Os resultados descrevem uma nova linhagem descendente da VOC gamma (P.1) que foi denominada de P.1.2. Esta linhagem foi inicialmente encontrada na região norte do Estado e agora já está disseminada em todas as regiões do Estado do Rio e em outros estados. O monitoramento também identificou uma possível nova linhagem, originária da P.1.1.28, na região de Porto Real, na divisa com o Estado de São Paulo. Esta linhagem possui, dentre outras, duas mutações na proteína Spike (E484Q e N501T) que podem estar associadas ao escape do sistema imunológico e com transmissibilidade do vírus. Os dados de monitoramento ainda mostram que a linhagem P.1 continua sendo a mais frequente (78%) no Estado e, a baixa frequência da VOC Alpha (B.1.1.7) e o declínio da P.2, desde novembro do ano passado.

Os dados são de pacientes com diagnóstico confirmado da infecção pelo SARS-CoV-2 monitorados em centros de referências e hospitais do Estado do Rio de Janeiro. Os relatórios são emitidos a cada 15 dias com os dados atualizados de 380 amostras sequenciadas no período e que, imediatamente, são disponibilizadas no endereço eletrônico http://www.corona-omica.rj.lncc.br/#/.

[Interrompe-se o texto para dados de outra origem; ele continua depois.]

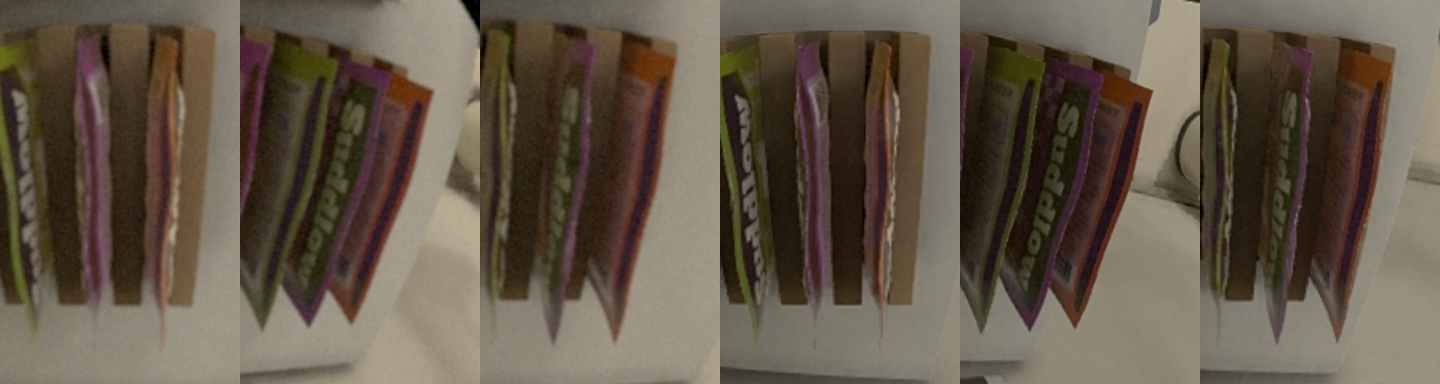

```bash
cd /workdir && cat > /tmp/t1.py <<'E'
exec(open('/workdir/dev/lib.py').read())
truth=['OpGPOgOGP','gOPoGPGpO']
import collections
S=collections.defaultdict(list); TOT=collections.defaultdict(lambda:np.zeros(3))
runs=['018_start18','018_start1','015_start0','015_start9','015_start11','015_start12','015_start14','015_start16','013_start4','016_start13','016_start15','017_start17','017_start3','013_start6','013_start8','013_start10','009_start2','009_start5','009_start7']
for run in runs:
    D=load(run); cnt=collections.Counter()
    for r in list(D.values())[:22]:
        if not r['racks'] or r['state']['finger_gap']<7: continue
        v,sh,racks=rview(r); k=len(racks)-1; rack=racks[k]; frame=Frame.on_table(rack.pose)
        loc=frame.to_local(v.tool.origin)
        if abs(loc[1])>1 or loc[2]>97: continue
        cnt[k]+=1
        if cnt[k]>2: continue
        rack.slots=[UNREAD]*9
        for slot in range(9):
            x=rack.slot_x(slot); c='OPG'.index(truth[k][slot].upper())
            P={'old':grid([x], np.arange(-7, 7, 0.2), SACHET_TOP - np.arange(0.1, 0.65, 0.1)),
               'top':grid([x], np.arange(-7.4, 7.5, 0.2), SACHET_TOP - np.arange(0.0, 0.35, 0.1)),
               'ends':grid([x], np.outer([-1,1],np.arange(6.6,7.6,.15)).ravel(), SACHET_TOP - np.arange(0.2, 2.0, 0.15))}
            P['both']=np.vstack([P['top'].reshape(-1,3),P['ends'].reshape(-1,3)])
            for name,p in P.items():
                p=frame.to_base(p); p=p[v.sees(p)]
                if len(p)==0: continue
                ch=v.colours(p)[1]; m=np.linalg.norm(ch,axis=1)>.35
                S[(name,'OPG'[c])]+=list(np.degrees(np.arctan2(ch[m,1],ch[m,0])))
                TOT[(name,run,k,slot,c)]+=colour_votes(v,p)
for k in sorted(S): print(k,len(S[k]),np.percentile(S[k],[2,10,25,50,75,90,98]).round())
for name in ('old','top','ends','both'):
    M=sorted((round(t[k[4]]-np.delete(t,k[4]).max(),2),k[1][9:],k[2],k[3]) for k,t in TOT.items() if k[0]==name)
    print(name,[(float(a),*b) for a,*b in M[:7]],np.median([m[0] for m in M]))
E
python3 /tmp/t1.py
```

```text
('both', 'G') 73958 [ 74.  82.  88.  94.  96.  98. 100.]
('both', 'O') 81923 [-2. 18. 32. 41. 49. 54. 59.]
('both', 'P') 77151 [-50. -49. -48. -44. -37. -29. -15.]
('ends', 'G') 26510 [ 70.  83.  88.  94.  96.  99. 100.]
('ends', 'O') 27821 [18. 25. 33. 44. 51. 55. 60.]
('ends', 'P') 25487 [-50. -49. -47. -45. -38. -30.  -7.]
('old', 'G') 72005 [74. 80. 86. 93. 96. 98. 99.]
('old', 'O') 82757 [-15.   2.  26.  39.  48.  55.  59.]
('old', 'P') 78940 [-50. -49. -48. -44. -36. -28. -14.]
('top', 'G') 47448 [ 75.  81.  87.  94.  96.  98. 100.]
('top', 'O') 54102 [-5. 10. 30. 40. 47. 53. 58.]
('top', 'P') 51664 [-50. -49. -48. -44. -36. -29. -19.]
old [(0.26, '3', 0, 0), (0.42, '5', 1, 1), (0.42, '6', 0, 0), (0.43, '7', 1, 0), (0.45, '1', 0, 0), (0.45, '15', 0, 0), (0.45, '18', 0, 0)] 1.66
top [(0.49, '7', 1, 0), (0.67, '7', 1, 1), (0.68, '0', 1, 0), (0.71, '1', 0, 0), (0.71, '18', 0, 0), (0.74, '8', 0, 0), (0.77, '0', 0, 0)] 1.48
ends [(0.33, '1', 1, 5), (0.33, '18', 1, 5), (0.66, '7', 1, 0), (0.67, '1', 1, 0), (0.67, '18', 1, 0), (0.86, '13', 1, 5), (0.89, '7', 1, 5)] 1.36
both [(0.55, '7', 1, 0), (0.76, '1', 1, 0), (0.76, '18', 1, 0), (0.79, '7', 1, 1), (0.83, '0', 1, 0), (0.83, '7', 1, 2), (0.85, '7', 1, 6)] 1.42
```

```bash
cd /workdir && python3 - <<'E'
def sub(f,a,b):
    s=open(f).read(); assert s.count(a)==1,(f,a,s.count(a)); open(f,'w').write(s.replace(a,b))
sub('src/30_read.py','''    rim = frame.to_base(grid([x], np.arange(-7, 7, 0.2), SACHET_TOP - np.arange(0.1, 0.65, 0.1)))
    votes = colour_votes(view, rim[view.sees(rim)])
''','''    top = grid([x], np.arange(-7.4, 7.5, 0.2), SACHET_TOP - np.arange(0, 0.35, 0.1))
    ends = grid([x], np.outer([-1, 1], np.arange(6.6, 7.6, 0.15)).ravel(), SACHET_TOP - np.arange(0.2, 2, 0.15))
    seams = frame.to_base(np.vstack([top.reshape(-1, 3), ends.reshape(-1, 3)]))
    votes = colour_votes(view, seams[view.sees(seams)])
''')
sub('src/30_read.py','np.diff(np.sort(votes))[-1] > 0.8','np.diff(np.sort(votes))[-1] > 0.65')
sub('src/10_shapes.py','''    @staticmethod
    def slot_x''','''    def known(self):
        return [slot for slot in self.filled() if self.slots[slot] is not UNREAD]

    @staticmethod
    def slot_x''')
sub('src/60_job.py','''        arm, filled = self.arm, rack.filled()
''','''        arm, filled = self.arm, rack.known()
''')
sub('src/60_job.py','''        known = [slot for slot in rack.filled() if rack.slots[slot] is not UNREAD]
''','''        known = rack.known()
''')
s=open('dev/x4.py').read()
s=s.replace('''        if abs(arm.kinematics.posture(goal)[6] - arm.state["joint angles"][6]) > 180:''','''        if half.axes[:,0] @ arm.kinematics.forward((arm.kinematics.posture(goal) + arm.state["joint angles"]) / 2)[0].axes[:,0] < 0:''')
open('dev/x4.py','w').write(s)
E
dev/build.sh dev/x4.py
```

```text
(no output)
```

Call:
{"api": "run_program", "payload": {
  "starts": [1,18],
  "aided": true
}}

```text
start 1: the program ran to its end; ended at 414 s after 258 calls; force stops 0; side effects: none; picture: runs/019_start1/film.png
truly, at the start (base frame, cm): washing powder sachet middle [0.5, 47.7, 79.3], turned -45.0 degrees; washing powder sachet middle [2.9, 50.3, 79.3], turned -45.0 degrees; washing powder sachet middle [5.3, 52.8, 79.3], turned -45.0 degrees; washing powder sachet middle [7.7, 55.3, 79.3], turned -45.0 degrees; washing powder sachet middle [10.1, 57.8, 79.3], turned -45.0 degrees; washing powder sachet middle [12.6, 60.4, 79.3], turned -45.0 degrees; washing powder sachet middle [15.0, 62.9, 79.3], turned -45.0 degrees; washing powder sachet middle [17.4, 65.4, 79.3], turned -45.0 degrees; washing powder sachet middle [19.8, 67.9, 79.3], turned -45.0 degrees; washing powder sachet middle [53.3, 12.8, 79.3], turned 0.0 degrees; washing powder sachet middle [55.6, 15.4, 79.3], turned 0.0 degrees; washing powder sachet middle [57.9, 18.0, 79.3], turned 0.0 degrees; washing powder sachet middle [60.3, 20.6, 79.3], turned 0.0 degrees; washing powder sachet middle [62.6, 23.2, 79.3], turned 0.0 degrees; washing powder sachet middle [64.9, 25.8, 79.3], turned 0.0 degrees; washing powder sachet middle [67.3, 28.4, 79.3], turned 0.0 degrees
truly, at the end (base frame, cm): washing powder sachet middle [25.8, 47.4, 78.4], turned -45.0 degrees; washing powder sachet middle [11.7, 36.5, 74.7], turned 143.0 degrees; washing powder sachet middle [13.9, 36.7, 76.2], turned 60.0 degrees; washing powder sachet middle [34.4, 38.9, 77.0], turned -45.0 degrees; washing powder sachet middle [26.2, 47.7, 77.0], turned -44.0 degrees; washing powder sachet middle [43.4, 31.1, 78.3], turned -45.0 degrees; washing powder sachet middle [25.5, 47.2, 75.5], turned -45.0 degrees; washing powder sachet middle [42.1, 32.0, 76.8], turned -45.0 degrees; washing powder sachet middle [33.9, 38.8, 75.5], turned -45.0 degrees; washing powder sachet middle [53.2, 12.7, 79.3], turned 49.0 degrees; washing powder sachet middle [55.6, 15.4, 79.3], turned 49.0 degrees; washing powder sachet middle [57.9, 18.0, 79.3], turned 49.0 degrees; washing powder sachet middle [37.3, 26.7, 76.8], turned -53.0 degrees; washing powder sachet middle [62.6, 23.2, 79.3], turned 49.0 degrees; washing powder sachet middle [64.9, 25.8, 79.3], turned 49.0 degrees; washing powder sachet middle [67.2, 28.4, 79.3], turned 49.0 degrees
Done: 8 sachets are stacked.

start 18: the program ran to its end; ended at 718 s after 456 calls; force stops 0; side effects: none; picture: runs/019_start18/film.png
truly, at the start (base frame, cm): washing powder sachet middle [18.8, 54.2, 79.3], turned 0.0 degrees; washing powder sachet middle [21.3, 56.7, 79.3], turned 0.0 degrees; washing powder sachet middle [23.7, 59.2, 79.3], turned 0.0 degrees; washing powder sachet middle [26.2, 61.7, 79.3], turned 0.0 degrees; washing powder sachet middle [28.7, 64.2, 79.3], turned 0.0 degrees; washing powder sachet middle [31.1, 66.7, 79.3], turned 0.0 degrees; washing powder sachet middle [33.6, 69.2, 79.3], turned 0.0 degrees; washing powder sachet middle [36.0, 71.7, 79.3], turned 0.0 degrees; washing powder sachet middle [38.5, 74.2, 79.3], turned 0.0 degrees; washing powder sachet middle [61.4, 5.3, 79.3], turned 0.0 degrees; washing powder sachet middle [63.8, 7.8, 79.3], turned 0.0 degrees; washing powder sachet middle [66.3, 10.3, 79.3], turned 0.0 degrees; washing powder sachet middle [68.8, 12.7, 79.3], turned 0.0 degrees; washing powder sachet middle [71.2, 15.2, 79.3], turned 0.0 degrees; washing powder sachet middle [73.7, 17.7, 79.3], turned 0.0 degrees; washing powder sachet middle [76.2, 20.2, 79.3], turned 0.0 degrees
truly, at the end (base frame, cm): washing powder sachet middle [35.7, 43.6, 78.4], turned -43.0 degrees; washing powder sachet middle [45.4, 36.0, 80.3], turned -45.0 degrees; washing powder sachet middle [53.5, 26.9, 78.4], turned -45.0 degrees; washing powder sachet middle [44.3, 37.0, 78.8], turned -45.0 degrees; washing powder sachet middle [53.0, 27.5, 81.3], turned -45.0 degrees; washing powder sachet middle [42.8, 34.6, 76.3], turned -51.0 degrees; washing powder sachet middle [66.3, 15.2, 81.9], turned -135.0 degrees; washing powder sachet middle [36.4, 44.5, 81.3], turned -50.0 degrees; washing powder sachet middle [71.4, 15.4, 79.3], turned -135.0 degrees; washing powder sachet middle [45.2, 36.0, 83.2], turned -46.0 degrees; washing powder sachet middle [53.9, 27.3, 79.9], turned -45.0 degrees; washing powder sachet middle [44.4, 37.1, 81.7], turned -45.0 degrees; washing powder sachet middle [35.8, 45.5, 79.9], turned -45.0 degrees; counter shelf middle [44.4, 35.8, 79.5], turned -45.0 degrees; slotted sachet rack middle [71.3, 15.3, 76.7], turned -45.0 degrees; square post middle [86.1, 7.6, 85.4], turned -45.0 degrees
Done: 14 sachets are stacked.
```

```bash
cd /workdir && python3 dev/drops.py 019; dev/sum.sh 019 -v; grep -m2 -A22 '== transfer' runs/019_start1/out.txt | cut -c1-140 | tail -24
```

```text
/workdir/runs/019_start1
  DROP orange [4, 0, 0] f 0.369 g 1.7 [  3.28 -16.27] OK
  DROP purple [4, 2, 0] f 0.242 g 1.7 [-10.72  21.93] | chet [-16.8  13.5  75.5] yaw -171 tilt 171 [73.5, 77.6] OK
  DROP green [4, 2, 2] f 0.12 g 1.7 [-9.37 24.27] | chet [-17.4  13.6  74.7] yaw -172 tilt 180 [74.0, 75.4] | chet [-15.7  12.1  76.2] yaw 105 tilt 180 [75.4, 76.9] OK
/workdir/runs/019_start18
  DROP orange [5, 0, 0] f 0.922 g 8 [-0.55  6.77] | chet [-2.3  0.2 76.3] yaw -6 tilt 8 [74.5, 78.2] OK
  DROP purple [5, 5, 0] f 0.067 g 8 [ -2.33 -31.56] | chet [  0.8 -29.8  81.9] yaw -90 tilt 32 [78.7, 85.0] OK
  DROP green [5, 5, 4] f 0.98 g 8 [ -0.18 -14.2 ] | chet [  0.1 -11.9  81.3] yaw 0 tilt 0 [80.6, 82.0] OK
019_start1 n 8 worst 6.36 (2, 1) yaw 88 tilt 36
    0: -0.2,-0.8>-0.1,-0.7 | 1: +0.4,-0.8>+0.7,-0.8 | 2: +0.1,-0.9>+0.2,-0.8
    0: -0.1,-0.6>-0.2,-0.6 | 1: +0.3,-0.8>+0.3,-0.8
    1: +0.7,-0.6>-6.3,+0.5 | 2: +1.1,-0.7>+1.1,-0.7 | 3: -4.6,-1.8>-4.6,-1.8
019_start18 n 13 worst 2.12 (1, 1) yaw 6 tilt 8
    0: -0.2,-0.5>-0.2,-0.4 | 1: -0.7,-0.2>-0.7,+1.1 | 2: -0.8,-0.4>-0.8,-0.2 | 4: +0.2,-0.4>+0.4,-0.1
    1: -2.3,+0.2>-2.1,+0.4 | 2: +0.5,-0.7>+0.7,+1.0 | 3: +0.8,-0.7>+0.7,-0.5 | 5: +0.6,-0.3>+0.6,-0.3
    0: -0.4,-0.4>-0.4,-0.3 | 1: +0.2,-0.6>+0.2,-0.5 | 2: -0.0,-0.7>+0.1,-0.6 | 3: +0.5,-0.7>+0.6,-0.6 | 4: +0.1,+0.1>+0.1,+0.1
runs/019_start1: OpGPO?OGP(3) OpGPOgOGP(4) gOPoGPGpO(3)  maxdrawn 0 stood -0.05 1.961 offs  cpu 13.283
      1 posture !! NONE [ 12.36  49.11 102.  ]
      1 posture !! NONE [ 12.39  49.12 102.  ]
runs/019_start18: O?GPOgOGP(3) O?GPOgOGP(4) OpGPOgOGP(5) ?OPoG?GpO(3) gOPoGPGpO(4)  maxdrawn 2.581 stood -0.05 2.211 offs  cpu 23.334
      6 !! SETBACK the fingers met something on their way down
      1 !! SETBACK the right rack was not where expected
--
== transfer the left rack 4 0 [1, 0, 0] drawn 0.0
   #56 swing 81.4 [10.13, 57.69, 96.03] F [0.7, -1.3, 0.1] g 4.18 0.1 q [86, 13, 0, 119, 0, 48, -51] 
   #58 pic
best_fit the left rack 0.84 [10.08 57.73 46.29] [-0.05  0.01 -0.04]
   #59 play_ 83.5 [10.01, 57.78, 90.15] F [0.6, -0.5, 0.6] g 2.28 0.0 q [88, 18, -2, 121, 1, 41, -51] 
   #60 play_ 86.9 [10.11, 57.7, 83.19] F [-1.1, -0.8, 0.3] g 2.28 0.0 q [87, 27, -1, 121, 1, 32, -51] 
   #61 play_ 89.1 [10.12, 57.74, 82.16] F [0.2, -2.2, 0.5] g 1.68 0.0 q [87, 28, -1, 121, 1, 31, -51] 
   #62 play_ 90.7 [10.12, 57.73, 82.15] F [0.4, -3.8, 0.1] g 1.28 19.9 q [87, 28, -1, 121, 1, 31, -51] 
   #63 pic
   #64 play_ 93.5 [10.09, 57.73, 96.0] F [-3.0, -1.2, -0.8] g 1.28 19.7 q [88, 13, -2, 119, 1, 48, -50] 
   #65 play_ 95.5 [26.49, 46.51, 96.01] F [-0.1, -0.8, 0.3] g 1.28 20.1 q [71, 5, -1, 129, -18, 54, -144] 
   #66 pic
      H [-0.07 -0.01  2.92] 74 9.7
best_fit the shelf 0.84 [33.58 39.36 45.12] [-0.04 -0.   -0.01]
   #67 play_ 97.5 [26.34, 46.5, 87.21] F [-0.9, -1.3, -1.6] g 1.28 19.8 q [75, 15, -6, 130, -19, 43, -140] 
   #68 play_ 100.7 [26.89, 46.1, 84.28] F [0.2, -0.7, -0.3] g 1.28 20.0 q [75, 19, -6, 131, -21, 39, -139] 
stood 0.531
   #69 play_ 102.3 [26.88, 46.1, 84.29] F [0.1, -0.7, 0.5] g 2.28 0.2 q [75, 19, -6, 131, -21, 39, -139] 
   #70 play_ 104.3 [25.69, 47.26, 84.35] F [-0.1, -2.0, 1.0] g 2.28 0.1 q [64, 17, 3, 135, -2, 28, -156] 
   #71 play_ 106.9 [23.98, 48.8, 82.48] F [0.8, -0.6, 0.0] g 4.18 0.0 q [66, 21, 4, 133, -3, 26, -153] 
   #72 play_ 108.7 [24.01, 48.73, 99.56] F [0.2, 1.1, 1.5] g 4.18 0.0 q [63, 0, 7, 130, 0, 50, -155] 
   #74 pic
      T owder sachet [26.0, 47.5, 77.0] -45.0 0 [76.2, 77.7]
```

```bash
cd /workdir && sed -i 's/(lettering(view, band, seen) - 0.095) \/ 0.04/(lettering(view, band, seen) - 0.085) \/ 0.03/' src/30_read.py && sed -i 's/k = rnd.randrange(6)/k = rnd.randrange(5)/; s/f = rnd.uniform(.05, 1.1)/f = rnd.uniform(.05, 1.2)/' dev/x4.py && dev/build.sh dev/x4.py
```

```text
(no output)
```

Segundo Ana Tereza Vasconcelos, do LNCC, o monitoramento municipal e em tempo real, realizado pelo Rio de Janeiro, é extraordinário para o Brasil, e está dentro das recomendações da Organização Mundial da Saúde que preconiza 18 dias como intervalo ideal entre a divulgação de novos dados. Aqui, o material é enviado pelo Laboratório Central de Saúde Pública Noel Nutels e pela Unidade de apoio ao diagnóstico da covid(UNADIG) ao Laboratório de Virologia Molecular da UFRJ, coordenado pelo professor Amilcar Tanuri, que faz a extração do material. Em seguida, é sequenciado e analisado no LNCC, em Petrópolis, e os resultados saem em apenas cinco dias.

- Até o momento, o monitoramento não apresentou nenhuma nova cepa em circulação no Estado que cause preocupação relevante para o cenário epidemiológico, mas a vigilância segue investigando as modificações sofridas pelo SARS-CoV-2 e aprofundando os efeitos apresentados - esclarece Cláudia Mello, subsecretária adjunta da Secretaria de Estado de Saúde e idealizadora da pesquisa.

A Rede Corona-Ômica-RJ é integrada por uma equipe multidisciplinar de pesquisadores de laboratórios de diferentes instituições do Estado do Rio de Janeiro, incluindo além do LNCC e da UFRJ, a Secretaria Estadual de Saúde, Secretária Municipal do Rio de Janeiro, pesquisadores da Uerj, Uenf, Fiocruz e FGV. O projeto tem como foco o monitoramento epidemiológico do vírus SARS-CoV-2 por meio da vigilância genômica, a identificação de mutações e caracterização de novas linhagens. Além disso, atua na identificação e caracterização de fatores genômicos virais e do hospedeiro acometido pela covid-19 associados às manifestações clínicas da doença através da análise integrativa de dados ômicos (genômica viral, exomas e transcritomas humanos), epidemiológicos e metadados.